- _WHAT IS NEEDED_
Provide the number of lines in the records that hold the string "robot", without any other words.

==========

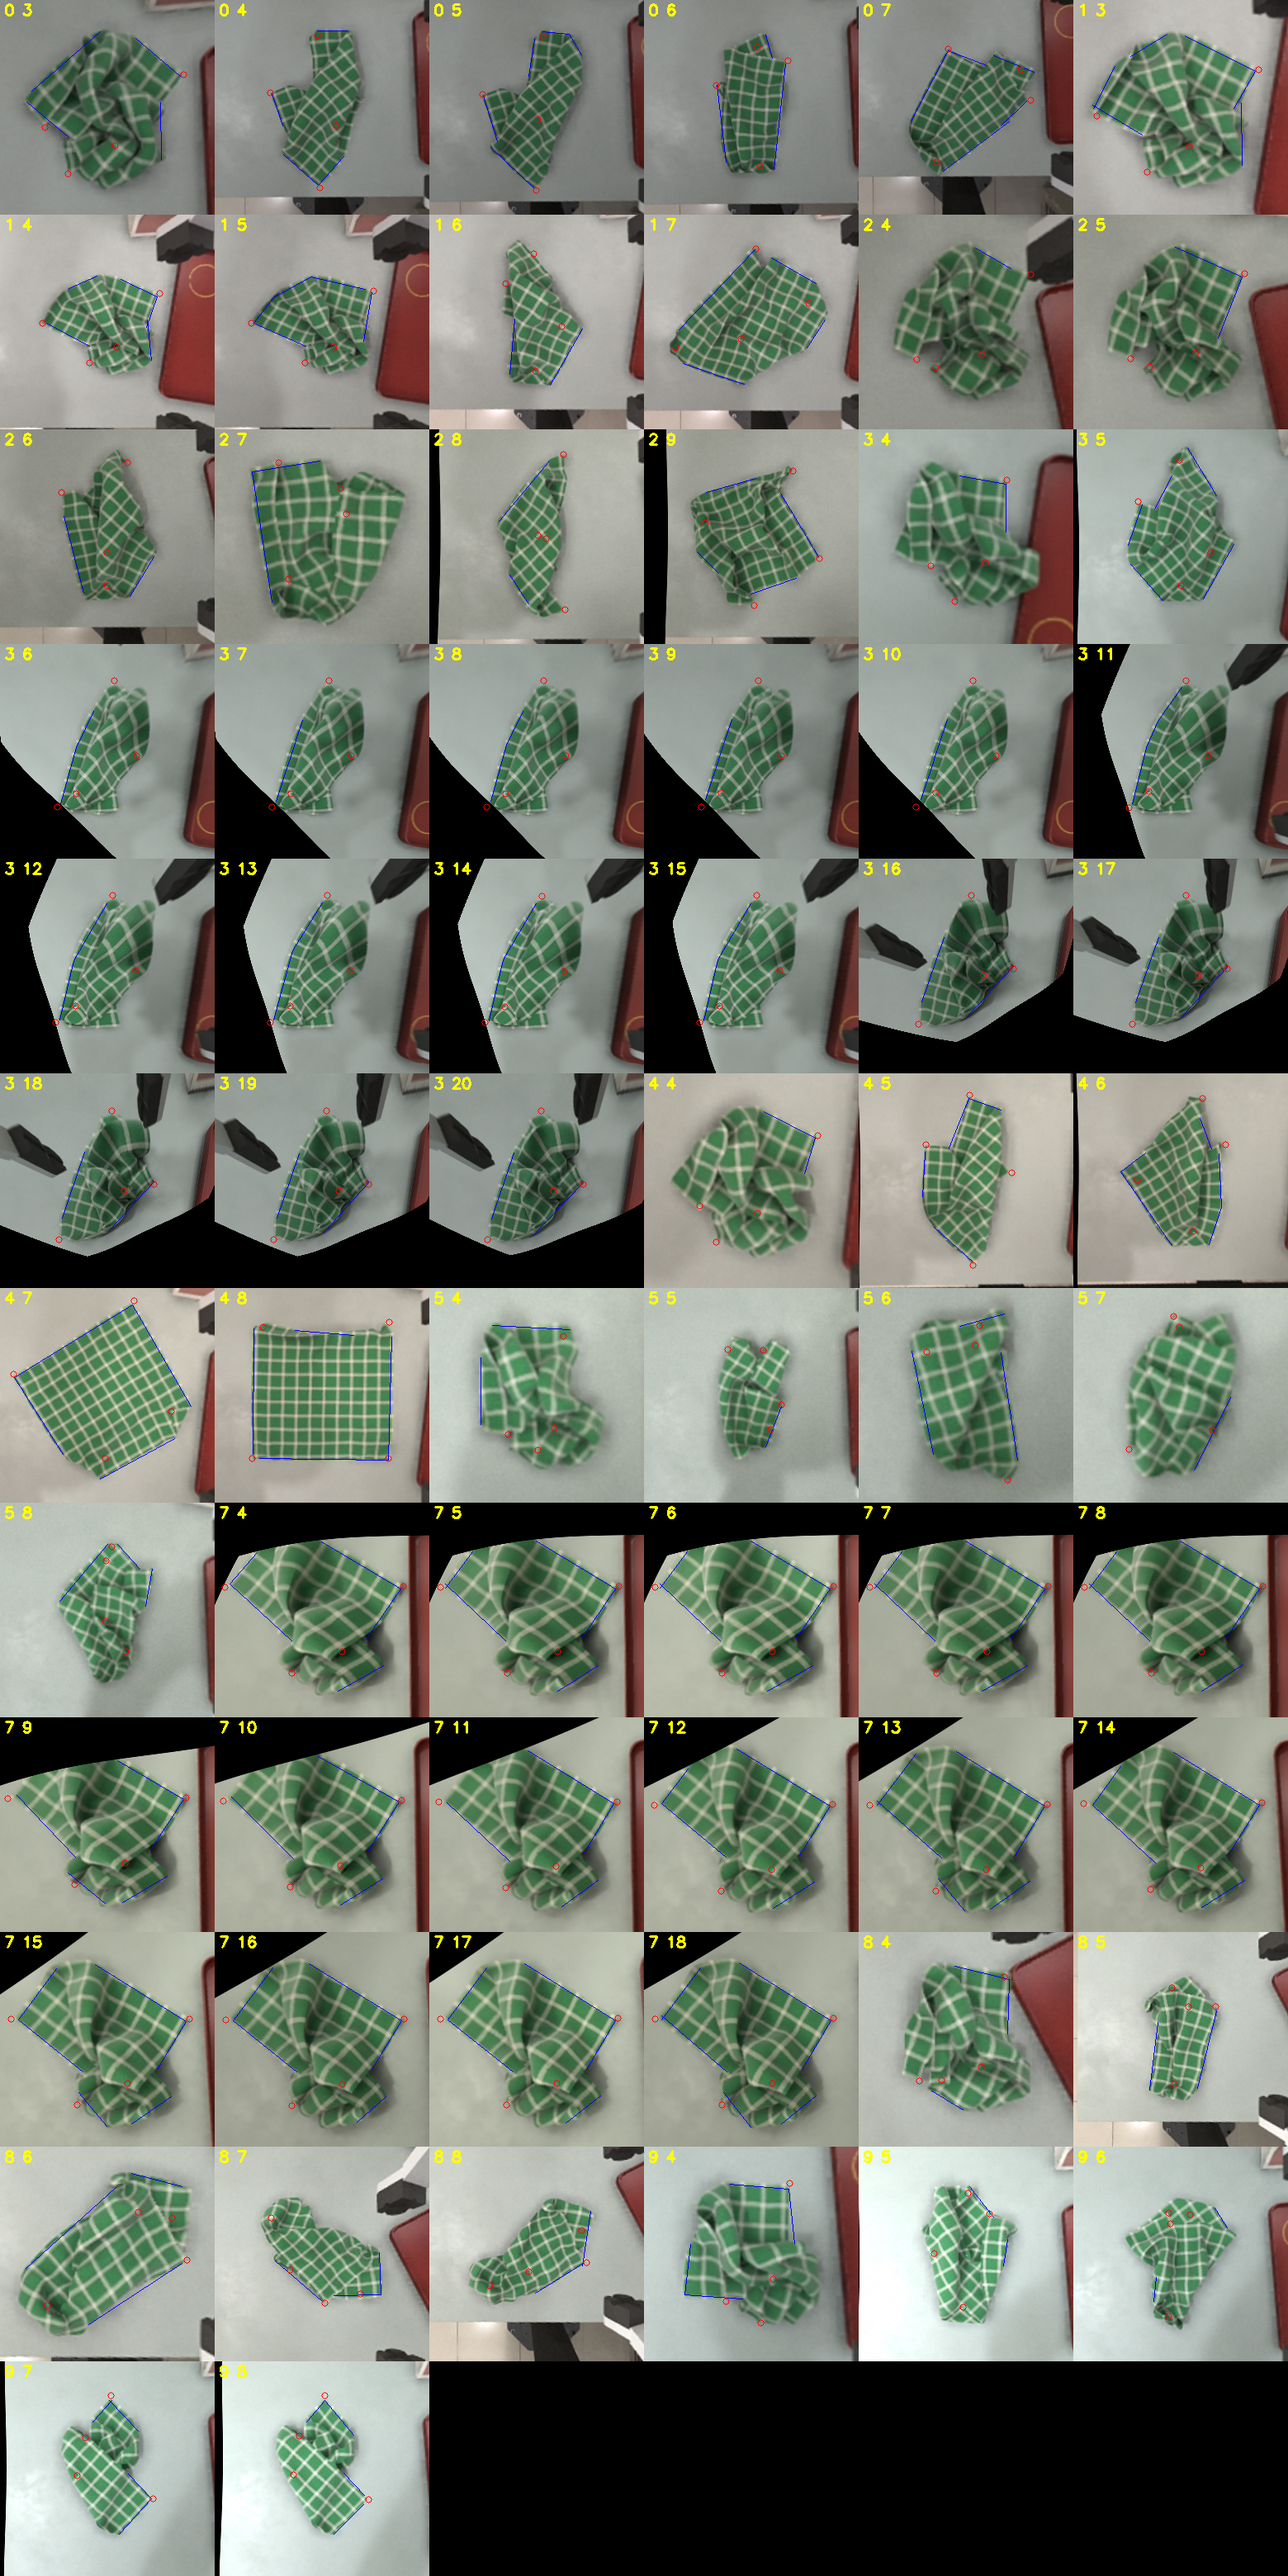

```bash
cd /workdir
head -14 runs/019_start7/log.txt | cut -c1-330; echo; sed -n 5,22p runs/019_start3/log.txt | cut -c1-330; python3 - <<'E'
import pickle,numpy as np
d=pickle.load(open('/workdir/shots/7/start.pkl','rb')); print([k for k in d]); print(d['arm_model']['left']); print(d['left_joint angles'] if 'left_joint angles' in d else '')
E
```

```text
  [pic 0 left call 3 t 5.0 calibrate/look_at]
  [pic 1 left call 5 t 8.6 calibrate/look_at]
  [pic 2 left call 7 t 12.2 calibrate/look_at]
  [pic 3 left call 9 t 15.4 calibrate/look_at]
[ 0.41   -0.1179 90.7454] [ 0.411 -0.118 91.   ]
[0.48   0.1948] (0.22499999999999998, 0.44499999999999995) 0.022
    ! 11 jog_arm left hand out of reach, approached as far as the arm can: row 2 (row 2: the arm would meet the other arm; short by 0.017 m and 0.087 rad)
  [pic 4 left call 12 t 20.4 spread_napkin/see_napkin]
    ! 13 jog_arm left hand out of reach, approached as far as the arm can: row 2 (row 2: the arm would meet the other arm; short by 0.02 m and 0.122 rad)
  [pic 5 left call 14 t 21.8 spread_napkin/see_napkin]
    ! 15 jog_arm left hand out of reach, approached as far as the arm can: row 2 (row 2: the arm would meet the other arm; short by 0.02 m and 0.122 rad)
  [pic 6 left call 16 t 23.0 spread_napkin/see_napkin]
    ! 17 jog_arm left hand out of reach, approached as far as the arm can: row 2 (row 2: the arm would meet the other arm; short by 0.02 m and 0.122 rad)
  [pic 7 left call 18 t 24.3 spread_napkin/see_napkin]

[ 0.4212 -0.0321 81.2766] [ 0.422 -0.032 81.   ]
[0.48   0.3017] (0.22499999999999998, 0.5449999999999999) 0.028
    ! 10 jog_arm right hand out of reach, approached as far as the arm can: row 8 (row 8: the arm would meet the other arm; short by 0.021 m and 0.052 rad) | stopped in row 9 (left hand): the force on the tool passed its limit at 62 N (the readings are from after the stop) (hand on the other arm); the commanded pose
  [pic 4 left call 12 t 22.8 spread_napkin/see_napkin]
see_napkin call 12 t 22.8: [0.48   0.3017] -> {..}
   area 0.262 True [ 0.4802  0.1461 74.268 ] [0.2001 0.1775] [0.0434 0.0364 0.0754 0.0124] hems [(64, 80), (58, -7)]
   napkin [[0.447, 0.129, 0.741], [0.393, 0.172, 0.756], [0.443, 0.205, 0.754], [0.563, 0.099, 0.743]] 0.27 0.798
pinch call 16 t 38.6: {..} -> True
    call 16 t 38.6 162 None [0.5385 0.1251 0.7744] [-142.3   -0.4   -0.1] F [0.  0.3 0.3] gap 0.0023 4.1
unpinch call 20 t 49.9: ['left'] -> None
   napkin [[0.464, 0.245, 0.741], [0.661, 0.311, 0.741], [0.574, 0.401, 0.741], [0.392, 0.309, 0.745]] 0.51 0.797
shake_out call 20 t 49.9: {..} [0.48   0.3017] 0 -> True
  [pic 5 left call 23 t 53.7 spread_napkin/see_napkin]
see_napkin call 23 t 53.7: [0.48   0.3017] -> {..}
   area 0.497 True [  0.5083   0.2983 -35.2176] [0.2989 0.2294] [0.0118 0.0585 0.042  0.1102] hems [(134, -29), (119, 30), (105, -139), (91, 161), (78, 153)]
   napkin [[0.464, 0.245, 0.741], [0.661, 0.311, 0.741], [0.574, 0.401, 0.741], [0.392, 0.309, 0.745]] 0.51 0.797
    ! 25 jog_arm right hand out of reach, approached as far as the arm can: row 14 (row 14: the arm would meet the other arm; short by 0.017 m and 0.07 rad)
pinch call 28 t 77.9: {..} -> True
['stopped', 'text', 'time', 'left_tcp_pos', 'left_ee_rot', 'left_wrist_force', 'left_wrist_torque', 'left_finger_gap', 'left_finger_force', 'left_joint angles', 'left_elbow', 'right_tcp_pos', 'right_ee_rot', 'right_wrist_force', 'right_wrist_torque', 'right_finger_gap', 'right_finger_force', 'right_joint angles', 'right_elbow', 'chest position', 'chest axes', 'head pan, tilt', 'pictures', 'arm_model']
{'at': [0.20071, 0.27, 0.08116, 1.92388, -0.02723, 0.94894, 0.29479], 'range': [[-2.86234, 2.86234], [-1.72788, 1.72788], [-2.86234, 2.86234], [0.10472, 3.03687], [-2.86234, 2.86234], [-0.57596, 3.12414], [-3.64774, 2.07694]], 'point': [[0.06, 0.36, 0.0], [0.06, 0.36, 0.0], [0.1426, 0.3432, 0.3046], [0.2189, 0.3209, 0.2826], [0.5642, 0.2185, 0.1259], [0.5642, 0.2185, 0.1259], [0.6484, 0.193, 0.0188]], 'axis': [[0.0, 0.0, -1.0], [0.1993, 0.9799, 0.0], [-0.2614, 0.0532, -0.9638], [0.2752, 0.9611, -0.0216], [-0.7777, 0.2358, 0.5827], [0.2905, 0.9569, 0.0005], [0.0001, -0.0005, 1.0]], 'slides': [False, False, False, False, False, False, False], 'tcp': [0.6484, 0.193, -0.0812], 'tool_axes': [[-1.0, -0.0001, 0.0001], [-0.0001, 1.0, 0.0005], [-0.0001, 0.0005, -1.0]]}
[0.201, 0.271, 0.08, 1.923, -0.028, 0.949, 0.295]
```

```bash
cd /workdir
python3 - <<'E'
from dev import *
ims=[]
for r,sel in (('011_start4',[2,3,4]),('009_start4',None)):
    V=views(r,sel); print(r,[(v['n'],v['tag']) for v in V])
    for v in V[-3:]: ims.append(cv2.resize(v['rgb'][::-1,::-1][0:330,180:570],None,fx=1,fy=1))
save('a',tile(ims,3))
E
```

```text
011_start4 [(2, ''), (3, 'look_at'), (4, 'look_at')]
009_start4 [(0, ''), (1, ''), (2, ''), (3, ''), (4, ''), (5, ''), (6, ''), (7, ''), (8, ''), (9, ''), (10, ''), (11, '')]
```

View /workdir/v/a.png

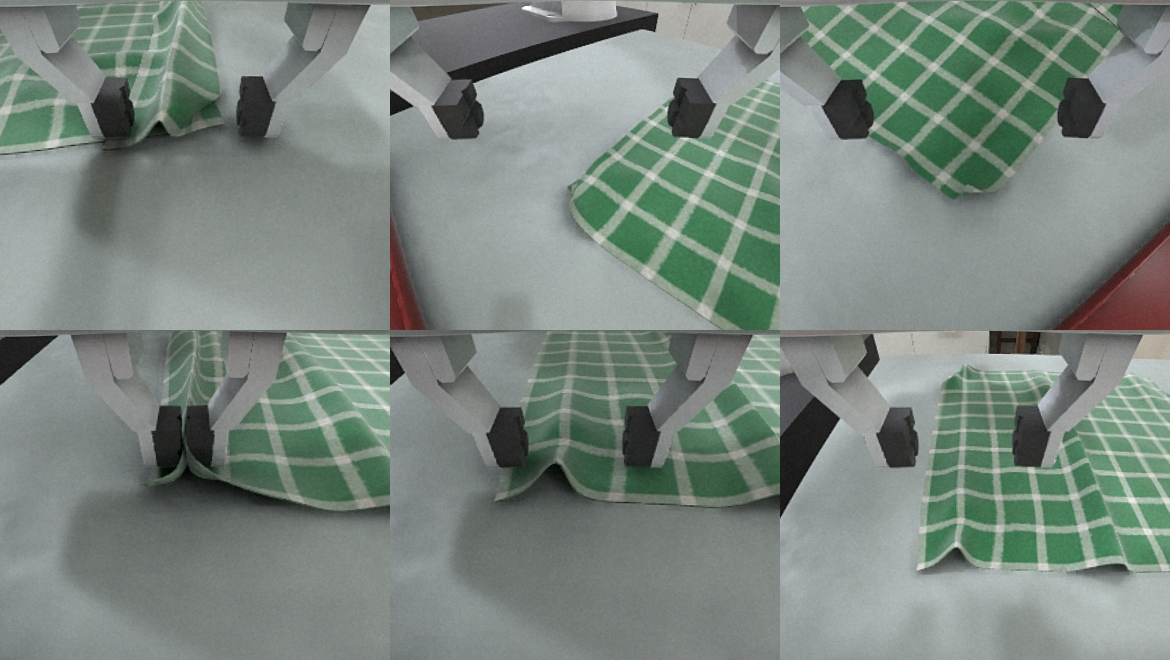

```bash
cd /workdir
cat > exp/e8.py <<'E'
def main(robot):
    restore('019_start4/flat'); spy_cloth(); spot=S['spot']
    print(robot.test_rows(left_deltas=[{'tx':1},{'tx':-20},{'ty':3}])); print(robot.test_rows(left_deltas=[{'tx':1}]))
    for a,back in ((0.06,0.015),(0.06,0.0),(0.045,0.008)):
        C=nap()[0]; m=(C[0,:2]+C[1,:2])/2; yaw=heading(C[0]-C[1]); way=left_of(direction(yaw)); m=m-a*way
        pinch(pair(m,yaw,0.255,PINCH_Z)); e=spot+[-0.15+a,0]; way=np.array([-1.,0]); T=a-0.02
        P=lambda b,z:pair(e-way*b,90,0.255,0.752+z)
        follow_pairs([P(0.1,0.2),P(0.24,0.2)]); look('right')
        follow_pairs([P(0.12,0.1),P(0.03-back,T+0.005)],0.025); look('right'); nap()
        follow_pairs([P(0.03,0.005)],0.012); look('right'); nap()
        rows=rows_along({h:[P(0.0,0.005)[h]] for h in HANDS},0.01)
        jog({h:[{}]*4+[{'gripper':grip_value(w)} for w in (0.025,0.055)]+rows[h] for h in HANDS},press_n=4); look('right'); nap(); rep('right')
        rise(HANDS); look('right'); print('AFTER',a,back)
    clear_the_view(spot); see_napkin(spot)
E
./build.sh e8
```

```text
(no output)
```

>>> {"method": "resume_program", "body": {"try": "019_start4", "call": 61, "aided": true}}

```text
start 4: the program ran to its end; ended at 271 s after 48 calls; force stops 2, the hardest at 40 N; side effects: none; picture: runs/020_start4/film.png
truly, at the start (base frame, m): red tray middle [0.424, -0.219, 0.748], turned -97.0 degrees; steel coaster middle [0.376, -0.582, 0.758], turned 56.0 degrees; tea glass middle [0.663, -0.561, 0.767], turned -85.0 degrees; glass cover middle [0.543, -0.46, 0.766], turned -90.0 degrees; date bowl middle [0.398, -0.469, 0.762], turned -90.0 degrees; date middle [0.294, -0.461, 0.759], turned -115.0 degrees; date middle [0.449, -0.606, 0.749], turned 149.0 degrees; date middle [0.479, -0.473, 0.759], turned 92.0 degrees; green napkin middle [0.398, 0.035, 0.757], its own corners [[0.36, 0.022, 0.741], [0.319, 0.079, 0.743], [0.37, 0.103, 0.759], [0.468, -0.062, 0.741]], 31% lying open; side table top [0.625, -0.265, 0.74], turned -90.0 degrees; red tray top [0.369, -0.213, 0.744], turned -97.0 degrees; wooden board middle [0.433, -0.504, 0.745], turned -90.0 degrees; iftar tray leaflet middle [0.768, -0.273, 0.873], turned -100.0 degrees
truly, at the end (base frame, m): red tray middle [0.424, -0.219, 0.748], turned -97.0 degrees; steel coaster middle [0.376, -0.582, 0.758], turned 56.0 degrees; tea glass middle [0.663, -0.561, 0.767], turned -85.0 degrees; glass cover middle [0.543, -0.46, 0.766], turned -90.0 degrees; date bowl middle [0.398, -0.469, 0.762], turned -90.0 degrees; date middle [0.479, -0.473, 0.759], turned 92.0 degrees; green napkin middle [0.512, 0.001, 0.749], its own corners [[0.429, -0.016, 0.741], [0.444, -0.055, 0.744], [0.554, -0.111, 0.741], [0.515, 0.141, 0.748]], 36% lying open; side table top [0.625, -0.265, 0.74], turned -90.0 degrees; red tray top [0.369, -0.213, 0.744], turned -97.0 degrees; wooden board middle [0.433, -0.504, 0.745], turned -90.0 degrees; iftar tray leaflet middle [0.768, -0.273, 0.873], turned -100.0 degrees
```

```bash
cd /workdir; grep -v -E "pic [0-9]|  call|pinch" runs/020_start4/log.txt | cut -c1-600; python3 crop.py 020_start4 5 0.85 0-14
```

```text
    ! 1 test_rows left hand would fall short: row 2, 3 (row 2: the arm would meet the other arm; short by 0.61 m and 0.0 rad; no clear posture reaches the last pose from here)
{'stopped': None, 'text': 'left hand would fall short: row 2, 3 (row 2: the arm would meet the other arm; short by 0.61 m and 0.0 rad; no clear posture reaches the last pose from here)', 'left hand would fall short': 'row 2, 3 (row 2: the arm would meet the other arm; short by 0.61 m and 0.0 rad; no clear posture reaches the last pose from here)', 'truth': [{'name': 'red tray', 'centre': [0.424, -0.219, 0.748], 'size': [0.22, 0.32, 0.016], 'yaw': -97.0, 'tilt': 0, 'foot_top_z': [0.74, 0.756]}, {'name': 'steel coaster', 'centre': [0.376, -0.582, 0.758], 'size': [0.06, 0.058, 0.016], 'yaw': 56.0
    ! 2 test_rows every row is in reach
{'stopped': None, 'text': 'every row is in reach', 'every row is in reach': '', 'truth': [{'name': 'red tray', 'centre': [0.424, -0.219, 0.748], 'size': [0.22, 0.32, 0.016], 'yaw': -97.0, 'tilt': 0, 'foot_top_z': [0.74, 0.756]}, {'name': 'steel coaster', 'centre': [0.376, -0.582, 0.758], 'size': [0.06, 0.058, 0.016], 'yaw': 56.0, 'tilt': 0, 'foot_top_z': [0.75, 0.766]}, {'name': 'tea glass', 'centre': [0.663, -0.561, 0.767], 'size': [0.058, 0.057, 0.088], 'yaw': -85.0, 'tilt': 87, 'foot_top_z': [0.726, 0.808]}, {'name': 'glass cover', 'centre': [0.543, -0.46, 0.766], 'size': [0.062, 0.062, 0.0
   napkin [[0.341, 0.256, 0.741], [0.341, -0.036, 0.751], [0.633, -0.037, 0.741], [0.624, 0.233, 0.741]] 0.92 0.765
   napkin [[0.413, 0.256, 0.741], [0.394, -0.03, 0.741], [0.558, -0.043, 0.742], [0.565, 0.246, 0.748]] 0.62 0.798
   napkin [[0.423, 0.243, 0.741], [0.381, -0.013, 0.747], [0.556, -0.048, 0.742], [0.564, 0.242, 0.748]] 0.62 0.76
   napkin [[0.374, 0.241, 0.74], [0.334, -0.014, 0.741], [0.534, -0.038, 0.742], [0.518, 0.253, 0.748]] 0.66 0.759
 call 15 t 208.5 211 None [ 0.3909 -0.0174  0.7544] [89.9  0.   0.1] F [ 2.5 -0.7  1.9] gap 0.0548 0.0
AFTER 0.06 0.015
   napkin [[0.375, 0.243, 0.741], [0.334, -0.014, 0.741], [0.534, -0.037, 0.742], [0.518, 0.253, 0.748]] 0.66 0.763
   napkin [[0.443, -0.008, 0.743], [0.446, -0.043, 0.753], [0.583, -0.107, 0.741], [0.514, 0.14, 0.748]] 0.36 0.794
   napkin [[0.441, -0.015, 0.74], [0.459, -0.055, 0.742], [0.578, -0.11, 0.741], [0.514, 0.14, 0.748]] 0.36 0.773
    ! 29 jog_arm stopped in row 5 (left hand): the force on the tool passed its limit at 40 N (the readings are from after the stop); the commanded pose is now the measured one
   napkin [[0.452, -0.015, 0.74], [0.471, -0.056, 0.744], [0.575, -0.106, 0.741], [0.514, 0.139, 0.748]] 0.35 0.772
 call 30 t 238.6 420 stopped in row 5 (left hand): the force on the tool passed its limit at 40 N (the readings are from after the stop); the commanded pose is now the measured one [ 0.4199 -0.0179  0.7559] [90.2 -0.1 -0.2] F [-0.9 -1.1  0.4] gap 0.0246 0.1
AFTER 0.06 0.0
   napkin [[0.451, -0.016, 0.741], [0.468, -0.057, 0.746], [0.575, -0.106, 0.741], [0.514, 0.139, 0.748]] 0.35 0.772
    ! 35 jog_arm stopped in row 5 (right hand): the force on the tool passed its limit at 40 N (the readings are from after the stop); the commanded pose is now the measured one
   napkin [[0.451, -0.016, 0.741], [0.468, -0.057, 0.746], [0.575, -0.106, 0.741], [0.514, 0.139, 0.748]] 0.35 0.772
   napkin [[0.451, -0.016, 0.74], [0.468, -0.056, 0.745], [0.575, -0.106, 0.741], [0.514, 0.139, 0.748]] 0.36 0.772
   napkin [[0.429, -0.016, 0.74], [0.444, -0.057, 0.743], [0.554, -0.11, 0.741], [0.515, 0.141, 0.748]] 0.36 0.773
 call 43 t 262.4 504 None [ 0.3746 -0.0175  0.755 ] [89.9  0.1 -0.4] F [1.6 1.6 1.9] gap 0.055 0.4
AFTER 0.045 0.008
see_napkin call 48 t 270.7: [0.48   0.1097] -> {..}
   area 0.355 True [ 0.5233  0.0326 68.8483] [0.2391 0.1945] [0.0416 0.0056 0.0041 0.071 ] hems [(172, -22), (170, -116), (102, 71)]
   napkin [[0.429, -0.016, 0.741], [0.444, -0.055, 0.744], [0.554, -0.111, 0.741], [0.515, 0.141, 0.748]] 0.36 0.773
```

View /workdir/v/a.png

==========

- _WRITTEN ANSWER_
2